Левый глаз Ильи Юрьевича гневно вспыхнул, левый угол рта судорожно раскрылся, и из груди больного вылетел хриплый стон:
— Не-е-е…
Тут Богдан Карлыч, не отходивший от Илюши, обхватил его вокруг плеч и насильно вывел вон. За дверьми ожидала их Зоенька.
— Ну, что, Илюша? Узнал он тебя? Сказал тебе что-нибудь?
Вместо всякого ответа брат порывисто обнял сестренку, и на щеку ее капнула горячая слеза.
— Богдан Карлыч! — обратился он к учителю. — У батюшки остается здесь теперь из нас, трех детей, одна только Зоенька, дай уж ей ходить за ним.

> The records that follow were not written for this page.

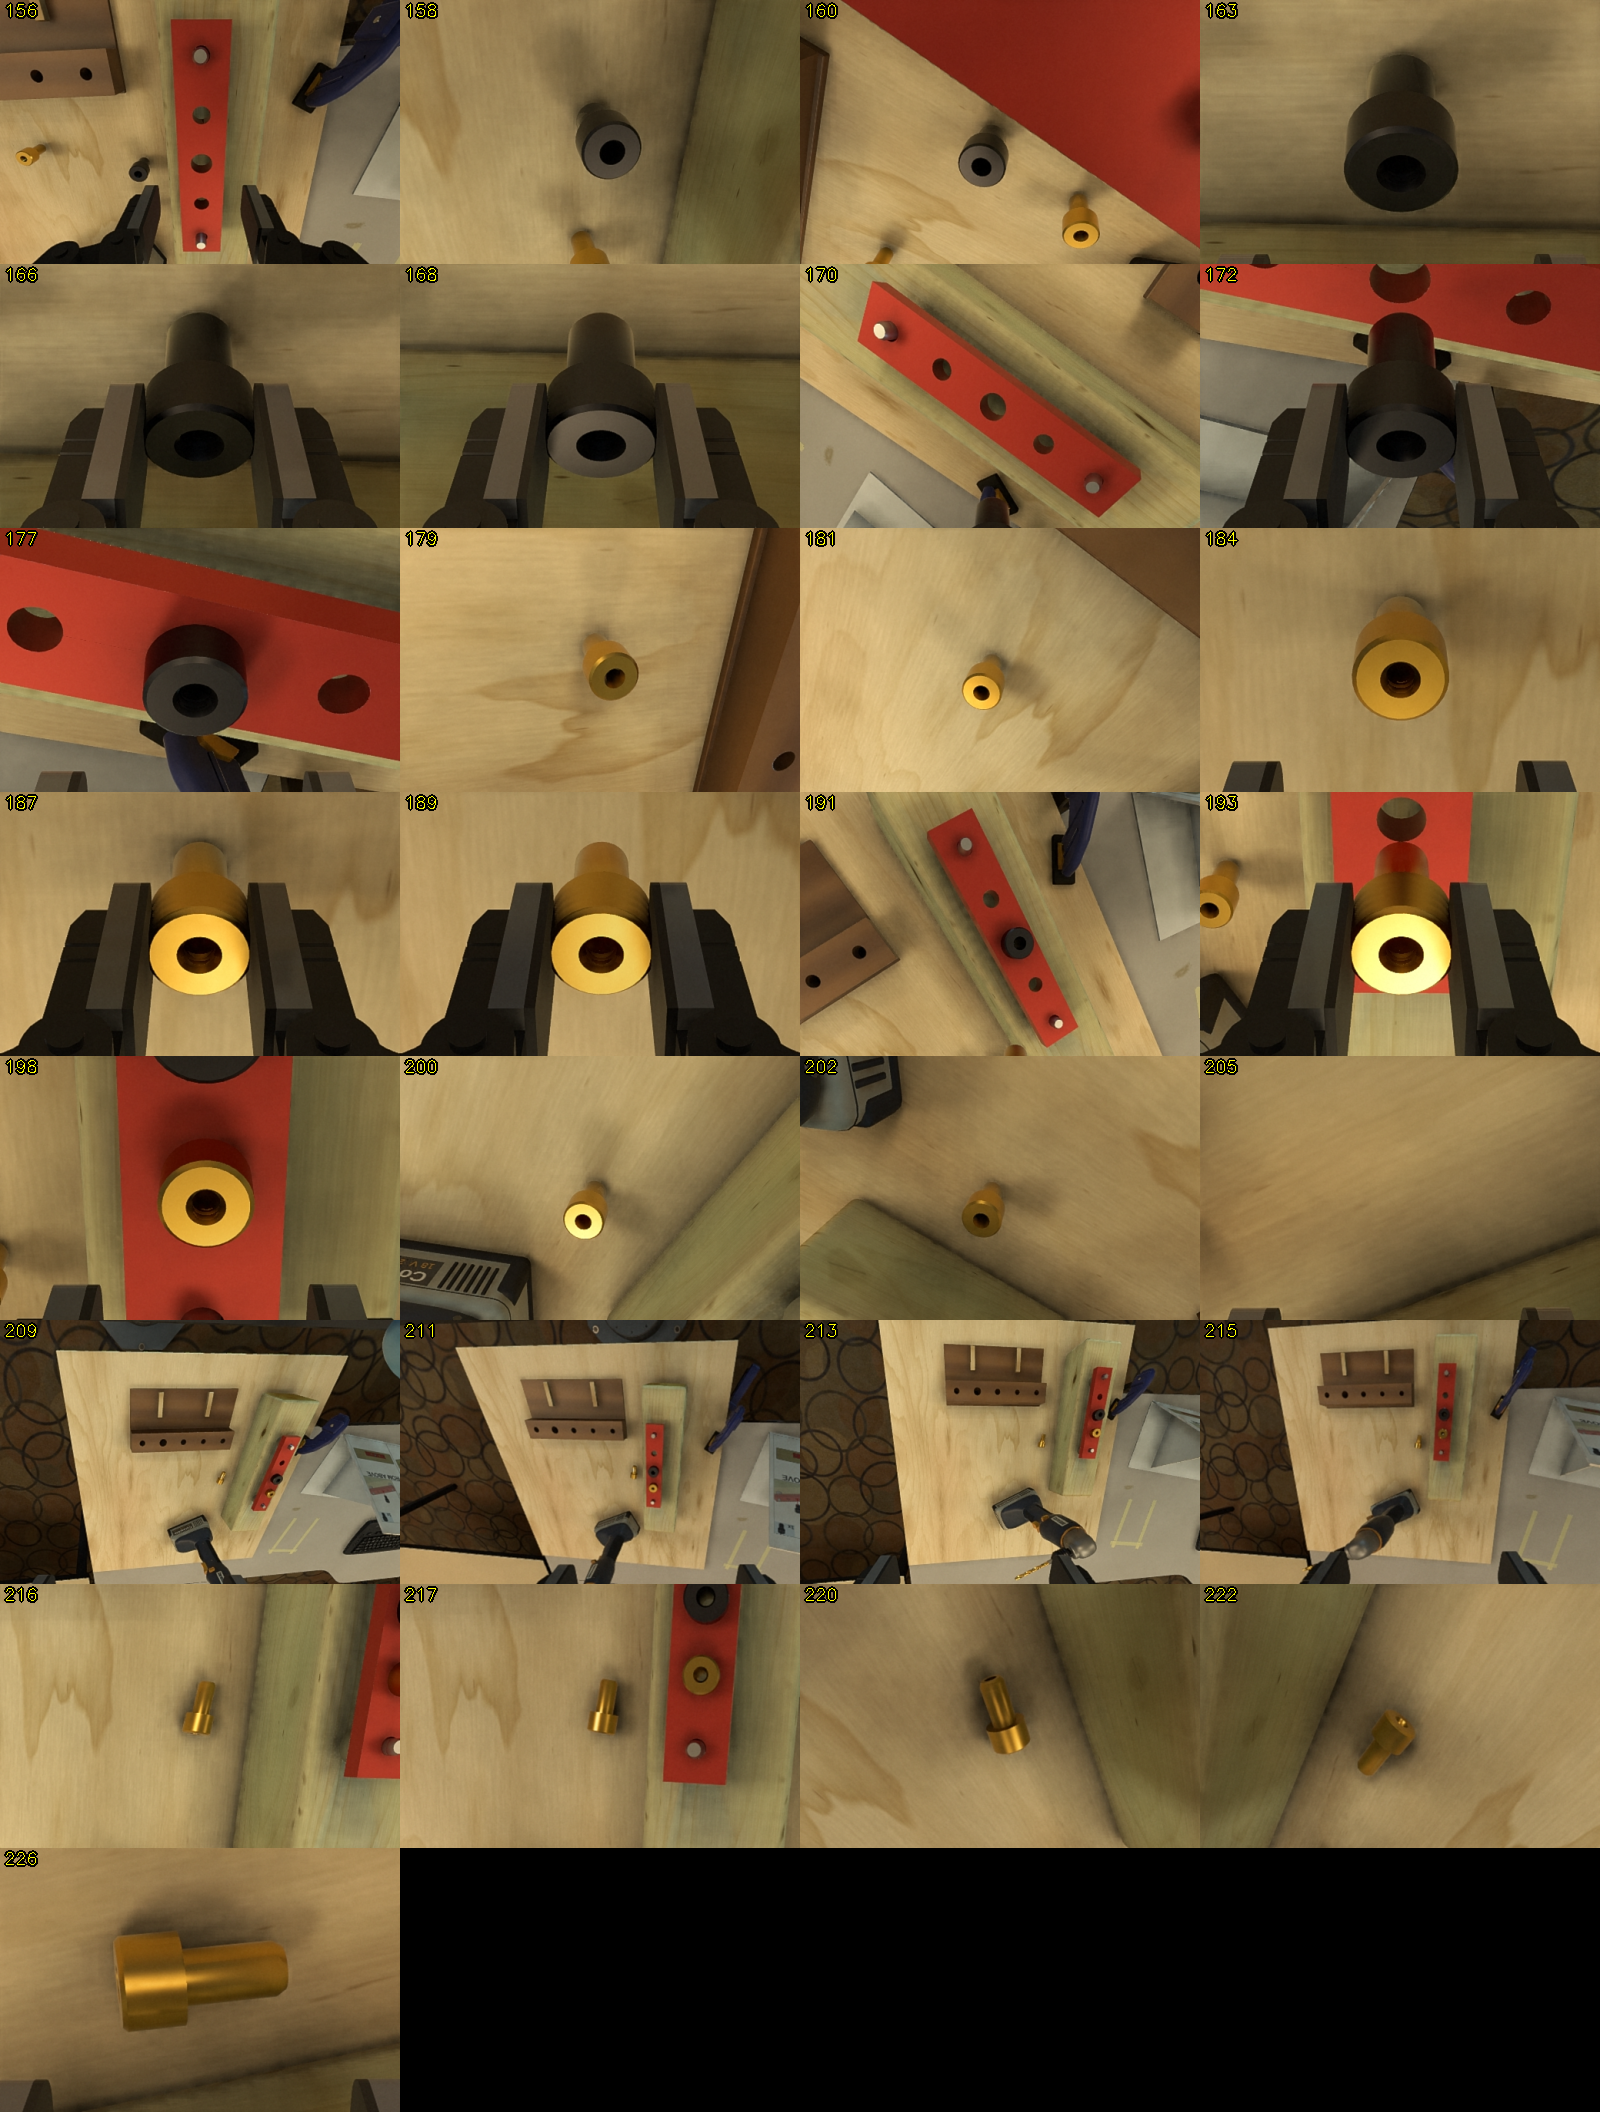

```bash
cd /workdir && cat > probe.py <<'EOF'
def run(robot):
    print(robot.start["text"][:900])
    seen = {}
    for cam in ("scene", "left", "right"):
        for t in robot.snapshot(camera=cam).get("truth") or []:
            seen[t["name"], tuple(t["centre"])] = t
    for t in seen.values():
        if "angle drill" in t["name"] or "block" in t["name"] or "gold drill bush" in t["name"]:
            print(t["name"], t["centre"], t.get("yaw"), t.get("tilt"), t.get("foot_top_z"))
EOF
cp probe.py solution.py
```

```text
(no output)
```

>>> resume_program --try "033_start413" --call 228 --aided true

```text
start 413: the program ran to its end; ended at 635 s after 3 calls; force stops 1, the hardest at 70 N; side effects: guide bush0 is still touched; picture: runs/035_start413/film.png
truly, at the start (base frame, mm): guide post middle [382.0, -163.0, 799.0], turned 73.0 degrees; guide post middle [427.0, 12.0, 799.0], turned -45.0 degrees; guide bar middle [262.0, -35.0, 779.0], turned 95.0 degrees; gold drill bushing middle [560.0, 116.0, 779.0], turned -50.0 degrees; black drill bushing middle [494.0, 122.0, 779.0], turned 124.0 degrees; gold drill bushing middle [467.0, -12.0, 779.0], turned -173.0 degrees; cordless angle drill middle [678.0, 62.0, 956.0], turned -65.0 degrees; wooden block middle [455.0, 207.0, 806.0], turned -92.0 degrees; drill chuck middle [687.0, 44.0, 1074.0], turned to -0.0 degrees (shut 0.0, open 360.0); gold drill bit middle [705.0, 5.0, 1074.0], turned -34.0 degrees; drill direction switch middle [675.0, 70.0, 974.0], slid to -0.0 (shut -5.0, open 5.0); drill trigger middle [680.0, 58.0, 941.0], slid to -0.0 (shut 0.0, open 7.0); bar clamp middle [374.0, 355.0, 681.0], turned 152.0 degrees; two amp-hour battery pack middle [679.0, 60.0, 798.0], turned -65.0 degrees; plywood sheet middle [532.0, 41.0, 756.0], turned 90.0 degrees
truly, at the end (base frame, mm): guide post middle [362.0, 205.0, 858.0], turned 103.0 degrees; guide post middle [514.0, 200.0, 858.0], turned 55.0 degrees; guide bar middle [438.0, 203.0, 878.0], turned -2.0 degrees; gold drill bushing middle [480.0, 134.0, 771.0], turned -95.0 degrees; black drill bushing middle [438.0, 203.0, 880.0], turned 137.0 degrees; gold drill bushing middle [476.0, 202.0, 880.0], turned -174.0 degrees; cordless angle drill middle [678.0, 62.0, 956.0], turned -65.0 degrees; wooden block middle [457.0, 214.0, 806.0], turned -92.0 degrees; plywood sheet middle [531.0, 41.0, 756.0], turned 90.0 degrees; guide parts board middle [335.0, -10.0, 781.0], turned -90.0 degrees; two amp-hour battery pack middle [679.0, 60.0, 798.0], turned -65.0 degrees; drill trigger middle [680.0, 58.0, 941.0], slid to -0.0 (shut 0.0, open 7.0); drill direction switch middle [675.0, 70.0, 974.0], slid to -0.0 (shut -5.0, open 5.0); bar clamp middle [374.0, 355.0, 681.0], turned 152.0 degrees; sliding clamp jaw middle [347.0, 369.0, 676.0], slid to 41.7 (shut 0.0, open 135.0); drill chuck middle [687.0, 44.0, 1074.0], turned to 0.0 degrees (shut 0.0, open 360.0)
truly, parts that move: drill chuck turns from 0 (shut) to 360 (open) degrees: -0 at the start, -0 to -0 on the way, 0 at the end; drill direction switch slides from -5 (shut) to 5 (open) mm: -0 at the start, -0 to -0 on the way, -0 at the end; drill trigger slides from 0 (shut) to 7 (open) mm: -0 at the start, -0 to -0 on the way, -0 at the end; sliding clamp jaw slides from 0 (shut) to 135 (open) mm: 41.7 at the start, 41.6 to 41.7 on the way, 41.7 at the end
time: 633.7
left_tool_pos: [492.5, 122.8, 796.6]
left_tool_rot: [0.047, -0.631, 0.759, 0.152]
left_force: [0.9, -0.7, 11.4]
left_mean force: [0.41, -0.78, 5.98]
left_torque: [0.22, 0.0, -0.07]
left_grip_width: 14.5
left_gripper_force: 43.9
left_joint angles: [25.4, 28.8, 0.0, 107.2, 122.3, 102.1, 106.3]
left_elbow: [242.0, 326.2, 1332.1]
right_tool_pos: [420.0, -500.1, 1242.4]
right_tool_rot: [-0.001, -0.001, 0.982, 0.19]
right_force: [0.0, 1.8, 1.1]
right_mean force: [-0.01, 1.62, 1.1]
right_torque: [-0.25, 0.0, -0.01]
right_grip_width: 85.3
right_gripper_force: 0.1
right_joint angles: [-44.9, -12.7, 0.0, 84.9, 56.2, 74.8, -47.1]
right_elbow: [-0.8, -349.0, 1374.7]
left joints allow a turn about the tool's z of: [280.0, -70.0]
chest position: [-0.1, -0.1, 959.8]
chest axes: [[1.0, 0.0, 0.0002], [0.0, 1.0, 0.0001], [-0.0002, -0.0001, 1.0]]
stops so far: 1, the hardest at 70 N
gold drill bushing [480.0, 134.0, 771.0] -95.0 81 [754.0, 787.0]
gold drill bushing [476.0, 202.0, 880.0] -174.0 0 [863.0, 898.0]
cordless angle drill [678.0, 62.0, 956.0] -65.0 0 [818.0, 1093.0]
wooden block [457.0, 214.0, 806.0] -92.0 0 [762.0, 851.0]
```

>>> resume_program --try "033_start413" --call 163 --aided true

— Ах, да, Богдан Карлыч! — воскликнула девочка. — А сам ты, Илюша, будешь давать нам тоже о себе весточки?
— Из больших городов — Нижнего, Казани — может, и будет с кем послать письмо, — сказал Богдан Карлыч. — Из других же мест — Бог-весть. Так вот что, мой друг: по пути ты увидишь всякие виды; чтобы не забыть виденного, да и поменьше тосковать, записывай-ка все, что увидишь примечательного. Я дам тебе для этого особую тетрадку.
— А потом ты нам ее вышлешь! — подхватила Зоенька с блещущими еще от слез глазами.
— Или сам ее привезу, — добавил Илюша, целуя ей глаза. — Вместе потом будем перечитывать.